Hydrogen comes in many colours depending on how it is made. Green hydrogen from the electrolysis of water by renewable electricity. Blue hydrogen from the steam reforming of natural gas coupled with carbon capture and storage. Grey if it is made from natural gas without carbon capture. Black or brown if coal or lignite is the source. Or purple, pink or yellow, there is no agreed colour yet, in the unlikely case that nuclear is used. There is now much discussion of the relative merits, costs and availability of green and blue hydrogen.
The increasingly urgent need to accelerate the energy transition this year will subject this colourful kaleidoscope of supply and possible demand options to a more searching examination than hitherto. There are already a number of warning flags flying: hydrogen is bulky and expensive to transport, its use is often costly and inefficient and the value chains and infrastructure to support the widespread use of hydrogen are immature; there are unaddressed safety and public acceptability issues, especially in relation to any domestic uses.
This alone raise the possibility that these operational issue will constrain the real world role of hydrogen in a net zero energy system to specific niches. These might include aviation and shipping for example, or specific industrial uses, or in specific locations. But there are more strategic reasons to wonder if the real world of beyond 2030 will much resemble the one currently visible in the promotional kaleidoscope.
Climate change is unlike any other public policy challenge. It is time constrained. Success means not only getting to a specific point, a net zero energy system, but also getting there by a specific point, 2050 or thereabouts. Getting to net zero after the middle of the century amounts to climate policy failure. Furthermore, the effort to get there is no longer driven only by government policy. Since Mark Carney identified climate change as a risk to macro-economic stability in 2015, the central banks have been rewriting the rules by which it judges the exposures of financial institutions and corporations to climate change.
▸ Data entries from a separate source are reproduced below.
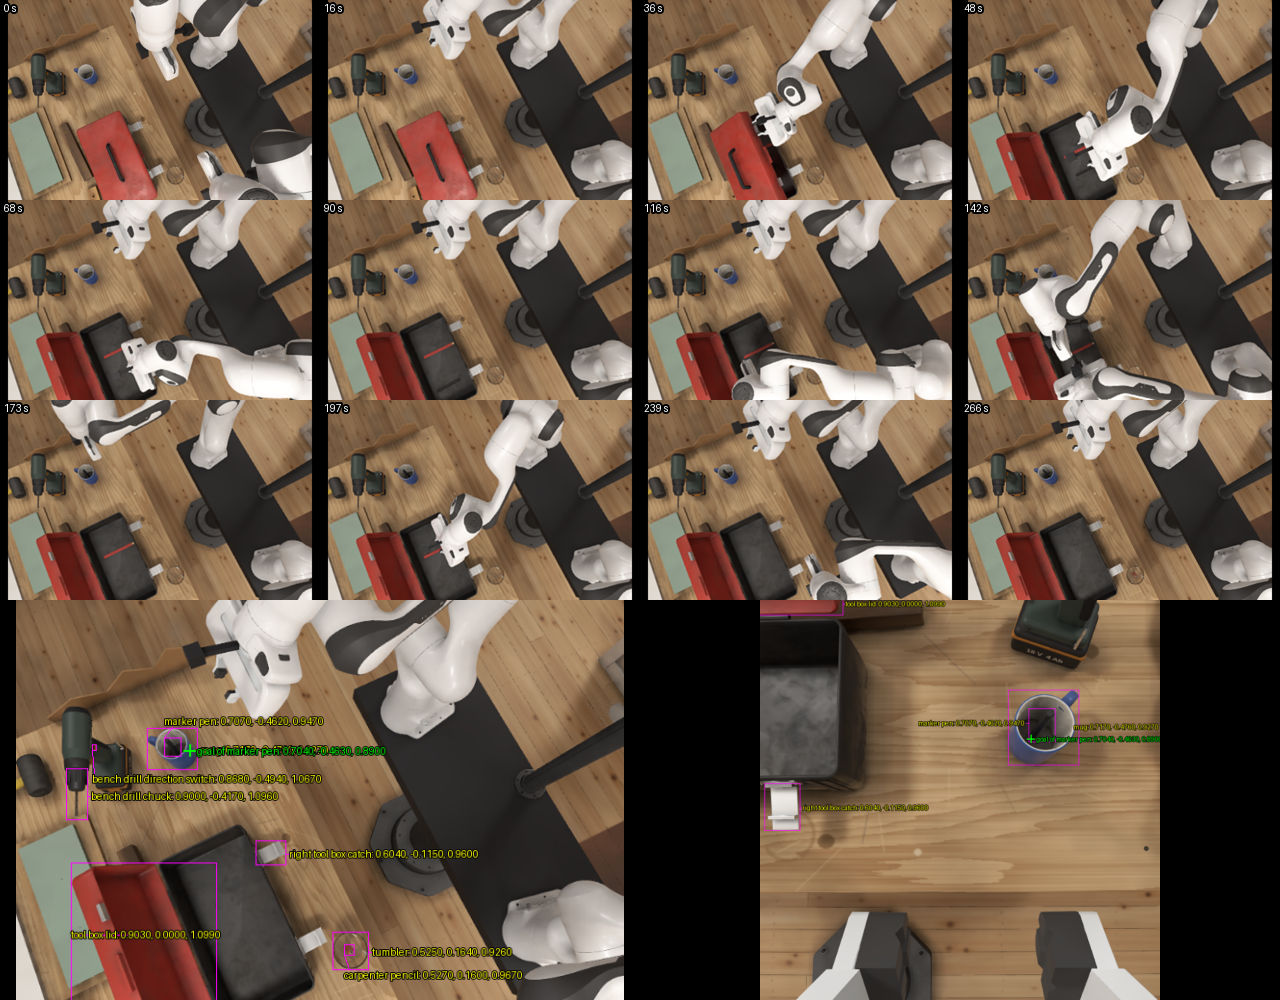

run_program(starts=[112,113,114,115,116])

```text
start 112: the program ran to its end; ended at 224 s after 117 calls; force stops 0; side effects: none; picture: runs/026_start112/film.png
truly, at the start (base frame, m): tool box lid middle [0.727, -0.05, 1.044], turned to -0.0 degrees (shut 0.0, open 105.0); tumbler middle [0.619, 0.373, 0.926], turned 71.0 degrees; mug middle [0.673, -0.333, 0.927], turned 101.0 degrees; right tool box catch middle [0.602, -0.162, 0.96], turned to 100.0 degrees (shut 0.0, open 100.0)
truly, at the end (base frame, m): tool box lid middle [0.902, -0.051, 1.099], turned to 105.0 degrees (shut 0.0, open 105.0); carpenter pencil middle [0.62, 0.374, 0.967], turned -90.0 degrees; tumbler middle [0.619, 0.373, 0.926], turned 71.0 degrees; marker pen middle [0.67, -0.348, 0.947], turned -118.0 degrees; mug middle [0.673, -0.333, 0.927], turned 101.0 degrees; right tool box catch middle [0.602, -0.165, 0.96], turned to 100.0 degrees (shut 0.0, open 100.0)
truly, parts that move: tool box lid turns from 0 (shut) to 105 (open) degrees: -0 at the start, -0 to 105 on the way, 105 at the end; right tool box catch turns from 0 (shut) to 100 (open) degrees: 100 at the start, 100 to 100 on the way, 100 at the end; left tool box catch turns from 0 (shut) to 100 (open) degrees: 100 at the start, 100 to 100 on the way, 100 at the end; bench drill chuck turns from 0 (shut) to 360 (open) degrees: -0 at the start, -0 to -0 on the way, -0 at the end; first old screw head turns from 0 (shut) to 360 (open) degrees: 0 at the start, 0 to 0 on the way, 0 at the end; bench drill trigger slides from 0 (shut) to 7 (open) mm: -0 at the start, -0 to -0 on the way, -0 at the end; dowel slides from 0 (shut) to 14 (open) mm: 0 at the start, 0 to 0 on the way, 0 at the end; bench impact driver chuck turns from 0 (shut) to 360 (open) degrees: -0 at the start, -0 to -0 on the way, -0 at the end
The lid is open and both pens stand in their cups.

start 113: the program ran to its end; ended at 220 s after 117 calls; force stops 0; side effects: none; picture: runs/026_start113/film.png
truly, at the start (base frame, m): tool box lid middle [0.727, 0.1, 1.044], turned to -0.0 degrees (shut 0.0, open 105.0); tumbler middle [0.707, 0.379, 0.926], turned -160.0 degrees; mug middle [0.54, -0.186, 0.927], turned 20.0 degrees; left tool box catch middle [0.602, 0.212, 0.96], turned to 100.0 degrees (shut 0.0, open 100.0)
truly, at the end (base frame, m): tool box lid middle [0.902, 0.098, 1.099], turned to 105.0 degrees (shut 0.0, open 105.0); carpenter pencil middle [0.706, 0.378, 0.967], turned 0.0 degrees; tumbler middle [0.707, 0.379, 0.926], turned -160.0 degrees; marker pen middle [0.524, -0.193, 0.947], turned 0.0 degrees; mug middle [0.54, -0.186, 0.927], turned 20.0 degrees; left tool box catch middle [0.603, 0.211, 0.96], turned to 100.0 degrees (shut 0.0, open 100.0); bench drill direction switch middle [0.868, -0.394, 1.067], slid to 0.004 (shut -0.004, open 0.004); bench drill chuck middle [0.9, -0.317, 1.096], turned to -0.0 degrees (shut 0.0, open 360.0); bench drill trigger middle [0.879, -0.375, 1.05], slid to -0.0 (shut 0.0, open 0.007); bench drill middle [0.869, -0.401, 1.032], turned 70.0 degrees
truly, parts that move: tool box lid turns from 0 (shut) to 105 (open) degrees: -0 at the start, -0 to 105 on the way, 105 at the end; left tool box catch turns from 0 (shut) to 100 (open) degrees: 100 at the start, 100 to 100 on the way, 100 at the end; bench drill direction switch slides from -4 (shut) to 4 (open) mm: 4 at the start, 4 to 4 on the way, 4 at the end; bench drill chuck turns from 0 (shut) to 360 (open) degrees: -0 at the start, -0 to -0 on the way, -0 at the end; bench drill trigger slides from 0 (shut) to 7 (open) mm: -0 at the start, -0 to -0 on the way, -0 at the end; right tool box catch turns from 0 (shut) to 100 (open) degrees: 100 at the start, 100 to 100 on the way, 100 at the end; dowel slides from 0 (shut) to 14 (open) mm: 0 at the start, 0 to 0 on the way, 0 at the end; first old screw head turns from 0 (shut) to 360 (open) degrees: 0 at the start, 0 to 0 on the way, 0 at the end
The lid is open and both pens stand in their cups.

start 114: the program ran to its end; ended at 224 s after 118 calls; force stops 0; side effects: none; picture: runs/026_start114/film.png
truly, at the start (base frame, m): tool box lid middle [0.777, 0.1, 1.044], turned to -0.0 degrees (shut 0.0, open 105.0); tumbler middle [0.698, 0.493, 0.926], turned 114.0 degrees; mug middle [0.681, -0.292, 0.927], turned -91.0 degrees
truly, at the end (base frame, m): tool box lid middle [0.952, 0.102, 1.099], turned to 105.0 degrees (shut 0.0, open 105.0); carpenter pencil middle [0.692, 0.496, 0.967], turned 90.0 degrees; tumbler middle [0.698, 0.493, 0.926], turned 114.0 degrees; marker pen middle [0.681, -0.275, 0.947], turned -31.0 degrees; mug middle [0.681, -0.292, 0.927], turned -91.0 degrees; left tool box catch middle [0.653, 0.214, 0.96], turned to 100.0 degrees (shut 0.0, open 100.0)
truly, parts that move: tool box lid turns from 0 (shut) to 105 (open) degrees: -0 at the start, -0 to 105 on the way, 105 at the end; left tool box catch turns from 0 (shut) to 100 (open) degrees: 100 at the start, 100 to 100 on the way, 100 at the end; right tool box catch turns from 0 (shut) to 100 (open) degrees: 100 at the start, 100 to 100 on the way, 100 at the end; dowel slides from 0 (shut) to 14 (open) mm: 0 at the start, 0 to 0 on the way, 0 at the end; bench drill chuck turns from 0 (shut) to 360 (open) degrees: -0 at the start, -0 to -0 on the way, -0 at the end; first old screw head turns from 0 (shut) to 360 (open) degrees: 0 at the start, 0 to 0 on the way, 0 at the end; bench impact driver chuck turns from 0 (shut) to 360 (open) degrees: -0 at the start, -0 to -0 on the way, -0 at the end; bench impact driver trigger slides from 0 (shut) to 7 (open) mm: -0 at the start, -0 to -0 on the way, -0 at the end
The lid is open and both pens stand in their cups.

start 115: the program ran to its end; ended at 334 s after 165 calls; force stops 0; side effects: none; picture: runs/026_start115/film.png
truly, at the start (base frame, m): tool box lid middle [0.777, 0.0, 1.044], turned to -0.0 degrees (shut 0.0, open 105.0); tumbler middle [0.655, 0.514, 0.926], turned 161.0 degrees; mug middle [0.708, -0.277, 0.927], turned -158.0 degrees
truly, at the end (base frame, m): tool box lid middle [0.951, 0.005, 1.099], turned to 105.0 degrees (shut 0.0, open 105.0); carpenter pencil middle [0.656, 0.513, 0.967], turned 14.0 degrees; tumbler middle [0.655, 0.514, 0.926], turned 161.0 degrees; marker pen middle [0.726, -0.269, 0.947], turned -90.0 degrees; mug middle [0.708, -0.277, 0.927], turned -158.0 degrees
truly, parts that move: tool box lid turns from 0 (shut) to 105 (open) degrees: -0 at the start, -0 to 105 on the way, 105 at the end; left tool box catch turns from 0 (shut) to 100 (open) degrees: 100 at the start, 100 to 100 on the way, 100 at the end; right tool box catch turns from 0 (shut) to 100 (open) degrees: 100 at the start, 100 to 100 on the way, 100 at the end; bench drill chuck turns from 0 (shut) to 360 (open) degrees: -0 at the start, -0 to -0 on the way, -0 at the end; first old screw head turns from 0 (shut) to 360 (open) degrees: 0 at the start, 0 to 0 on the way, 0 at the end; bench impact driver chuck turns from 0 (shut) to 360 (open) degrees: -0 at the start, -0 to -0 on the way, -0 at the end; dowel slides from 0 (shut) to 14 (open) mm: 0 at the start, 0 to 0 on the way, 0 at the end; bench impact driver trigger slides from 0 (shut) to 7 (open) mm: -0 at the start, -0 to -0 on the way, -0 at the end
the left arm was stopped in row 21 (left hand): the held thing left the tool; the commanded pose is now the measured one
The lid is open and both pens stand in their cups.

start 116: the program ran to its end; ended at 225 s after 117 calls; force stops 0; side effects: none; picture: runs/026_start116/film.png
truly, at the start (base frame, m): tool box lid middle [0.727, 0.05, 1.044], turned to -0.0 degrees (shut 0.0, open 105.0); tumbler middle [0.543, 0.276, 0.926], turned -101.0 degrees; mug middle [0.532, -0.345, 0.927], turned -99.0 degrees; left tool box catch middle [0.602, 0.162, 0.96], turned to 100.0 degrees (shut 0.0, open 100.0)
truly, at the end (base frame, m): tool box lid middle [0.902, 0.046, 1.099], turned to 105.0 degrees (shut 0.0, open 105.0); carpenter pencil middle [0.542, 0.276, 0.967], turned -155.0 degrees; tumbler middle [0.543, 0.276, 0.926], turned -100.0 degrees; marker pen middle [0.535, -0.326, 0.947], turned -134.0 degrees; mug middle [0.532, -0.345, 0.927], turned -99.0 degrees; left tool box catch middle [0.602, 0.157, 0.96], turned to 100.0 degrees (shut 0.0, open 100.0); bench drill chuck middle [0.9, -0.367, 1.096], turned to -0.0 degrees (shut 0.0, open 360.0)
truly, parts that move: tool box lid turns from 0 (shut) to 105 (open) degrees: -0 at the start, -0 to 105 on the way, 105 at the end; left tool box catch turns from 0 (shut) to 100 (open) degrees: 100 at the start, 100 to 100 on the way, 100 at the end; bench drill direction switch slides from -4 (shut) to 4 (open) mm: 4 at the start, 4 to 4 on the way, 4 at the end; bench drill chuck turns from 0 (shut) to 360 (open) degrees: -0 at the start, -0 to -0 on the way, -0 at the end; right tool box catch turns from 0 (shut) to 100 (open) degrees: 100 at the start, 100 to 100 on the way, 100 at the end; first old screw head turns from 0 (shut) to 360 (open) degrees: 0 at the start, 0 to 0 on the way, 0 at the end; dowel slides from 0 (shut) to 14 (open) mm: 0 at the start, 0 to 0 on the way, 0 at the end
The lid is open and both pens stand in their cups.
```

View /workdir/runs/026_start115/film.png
This creates additional complexity to assessments of the outlook for hydrogen. Those projects from the hydrogen kaleidoscope that will attract sustained investment will be those that can chart a path to delivery between the not always aligned interests of governments and financiers. They will need to be robust to both the political vagaries of governments and the relative inexperience of investors in pricing climate risk. Hydrogen at the scale envisaged by some is a late entrant into the race for a place in the energy transition. A more modest offer may be more successful.